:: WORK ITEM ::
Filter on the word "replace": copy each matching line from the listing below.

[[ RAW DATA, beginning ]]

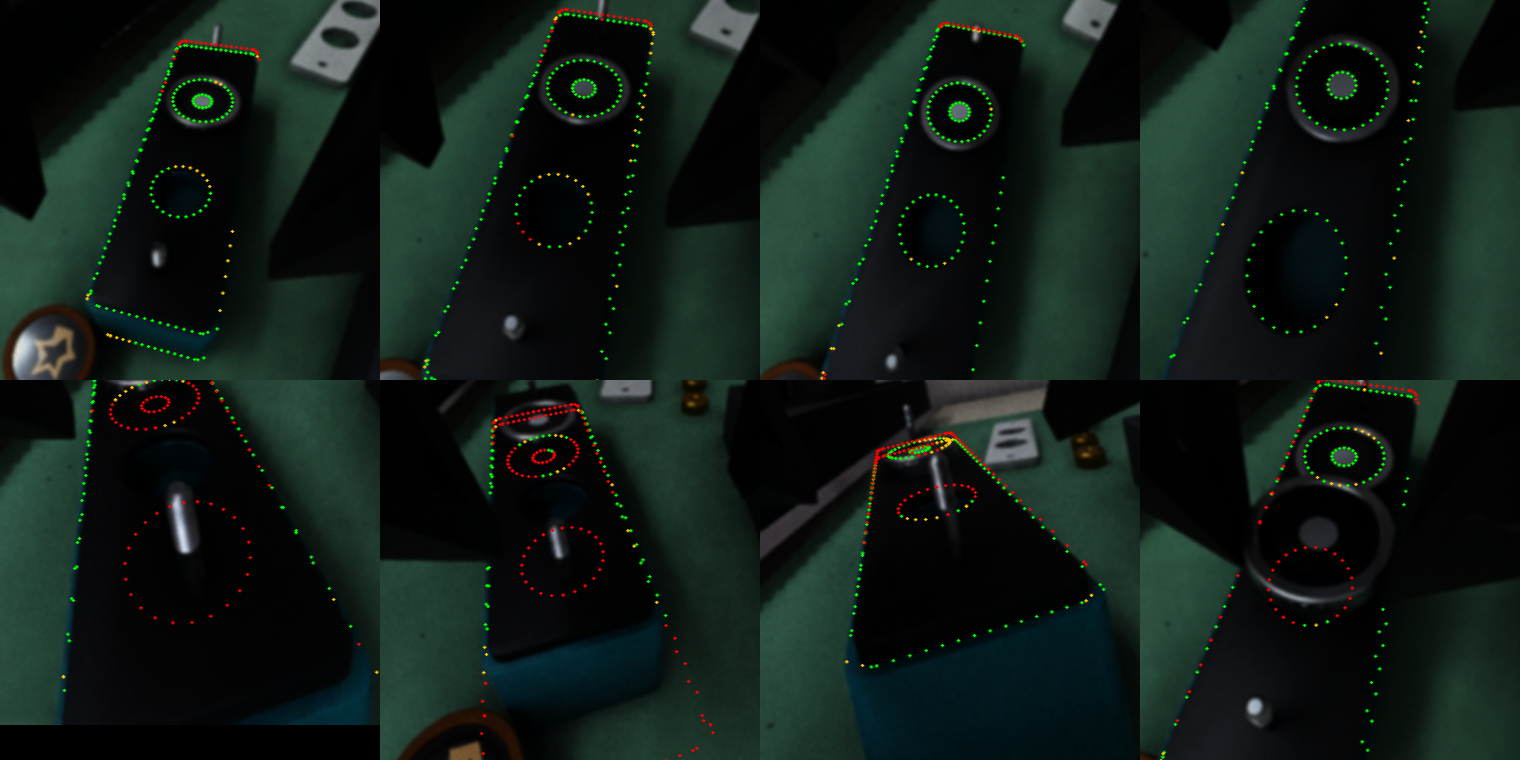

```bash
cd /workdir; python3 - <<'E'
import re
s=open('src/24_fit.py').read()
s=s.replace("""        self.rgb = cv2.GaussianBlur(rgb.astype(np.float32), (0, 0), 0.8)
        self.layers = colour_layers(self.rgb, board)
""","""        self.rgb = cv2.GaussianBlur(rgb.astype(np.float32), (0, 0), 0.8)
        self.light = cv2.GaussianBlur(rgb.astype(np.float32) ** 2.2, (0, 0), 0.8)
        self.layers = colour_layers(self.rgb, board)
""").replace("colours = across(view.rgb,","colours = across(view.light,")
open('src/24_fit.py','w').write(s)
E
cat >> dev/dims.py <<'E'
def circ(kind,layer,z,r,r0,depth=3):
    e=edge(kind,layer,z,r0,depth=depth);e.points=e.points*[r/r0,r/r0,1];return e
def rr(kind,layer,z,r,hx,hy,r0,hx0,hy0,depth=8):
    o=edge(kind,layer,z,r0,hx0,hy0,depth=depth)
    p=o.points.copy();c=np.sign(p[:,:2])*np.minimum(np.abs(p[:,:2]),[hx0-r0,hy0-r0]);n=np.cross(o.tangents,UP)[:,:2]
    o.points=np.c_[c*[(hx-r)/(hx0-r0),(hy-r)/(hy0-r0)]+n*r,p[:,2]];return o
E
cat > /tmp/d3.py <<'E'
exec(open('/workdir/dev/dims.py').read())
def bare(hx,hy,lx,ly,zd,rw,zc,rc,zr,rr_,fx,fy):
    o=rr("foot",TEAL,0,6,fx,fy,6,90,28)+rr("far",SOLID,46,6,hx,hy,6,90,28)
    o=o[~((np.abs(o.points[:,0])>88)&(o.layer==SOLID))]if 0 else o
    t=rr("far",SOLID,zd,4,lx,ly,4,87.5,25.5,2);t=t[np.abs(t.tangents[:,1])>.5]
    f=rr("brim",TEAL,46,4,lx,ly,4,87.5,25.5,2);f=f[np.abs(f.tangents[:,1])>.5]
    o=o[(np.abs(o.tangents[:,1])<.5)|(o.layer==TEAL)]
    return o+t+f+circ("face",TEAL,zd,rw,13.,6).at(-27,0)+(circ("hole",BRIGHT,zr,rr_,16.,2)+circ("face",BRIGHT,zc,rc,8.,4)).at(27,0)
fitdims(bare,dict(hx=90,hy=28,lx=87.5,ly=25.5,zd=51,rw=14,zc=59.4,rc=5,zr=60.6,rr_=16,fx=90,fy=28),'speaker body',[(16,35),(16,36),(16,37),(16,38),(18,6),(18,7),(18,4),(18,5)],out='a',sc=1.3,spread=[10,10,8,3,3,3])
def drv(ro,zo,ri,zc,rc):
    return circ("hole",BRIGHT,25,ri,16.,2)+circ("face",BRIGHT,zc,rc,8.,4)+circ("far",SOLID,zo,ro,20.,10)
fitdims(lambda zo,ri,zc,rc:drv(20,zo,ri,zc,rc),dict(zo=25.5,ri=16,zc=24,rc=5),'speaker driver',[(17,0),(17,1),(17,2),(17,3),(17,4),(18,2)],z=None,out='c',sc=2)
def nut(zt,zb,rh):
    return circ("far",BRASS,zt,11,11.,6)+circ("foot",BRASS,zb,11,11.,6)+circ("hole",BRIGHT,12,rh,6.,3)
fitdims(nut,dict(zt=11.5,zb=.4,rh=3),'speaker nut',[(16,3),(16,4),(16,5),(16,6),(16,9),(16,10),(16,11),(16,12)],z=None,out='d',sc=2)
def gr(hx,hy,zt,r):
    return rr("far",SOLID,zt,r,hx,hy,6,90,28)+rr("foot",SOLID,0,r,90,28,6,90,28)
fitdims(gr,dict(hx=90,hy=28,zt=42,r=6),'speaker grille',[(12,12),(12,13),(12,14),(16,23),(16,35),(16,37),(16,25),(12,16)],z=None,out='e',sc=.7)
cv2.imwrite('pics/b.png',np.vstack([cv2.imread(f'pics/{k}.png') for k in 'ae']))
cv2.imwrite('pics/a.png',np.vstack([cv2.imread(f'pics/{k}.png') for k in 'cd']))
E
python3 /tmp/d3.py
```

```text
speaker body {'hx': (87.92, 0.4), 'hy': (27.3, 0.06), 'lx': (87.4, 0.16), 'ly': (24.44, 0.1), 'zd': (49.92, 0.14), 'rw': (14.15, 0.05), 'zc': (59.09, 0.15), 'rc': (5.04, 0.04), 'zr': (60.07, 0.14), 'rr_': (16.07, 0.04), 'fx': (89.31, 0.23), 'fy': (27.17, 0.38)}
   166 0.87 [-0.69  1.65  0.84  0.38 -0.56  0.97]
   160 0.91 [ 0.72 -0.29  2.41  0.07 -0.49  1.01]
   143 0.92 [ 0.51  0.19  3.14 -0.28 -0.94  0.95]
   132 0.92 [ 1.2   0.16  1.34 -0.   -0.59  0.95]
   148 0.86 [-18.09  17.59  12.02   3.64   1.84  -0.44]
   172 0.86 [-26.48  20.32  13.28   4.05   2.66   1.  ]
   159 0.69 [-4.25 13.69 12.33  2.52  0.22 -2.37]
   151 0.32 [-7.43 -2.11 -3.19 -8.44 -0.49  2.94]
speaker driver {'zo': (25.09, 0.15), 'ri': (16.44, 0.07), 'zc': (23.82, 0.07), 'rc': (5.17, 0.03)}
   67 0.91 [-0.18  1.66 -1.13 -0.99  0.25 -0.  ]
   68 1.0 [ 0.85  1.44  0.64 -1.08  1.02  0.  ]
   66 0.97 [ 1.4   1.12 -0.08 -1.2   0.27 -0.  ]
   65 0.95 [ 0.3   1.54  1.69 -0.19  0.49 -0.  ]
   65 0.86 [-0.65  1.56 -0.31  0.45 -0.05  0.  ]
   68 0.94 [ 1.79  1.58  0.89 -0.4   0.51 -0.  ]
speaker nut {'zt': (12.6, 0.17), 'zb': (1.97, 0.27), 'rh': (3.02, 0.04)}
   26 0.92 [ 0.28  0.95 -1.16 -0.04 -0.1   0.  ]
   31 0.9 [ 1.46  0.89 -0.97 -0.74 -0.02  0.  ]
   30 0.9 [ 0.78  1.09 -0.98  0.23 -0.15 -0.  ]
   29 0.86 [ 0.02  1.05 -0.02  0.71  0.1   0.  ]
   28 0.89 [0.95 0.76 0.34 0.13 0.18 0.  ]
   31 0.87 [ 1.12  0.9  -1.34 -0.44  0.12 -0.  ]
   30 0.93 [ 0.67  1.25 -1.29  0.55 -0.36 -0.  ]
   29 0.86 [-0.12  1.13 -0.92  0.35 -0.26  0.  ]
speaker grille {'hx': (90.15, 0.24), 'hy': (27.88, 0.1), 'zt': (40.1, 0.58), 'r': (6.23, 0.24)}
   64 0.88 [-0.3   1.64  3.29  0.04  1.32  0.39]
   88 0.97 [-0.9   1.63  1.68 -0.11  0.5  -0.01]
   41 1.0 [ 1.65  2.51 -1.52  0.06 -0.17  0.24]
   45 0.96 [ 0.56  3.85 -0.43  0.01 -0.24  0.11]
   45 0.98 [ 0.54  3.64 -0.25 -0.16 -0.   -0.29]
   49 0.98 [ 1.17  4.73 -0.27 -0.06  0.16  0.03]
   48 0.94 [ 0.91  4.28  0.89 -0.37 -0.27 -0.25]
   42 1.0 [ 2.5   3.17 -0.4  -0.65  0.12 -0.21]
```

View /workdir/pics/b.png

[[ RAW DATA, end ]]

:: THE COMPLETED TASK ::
s=s.replace("""        self.rgb = cv2.GaussianBlur(rgb.astype(np.float32), (0, 0), 0.8)
""").replace("colours = across(view.rgb,","colours = across(view.light,")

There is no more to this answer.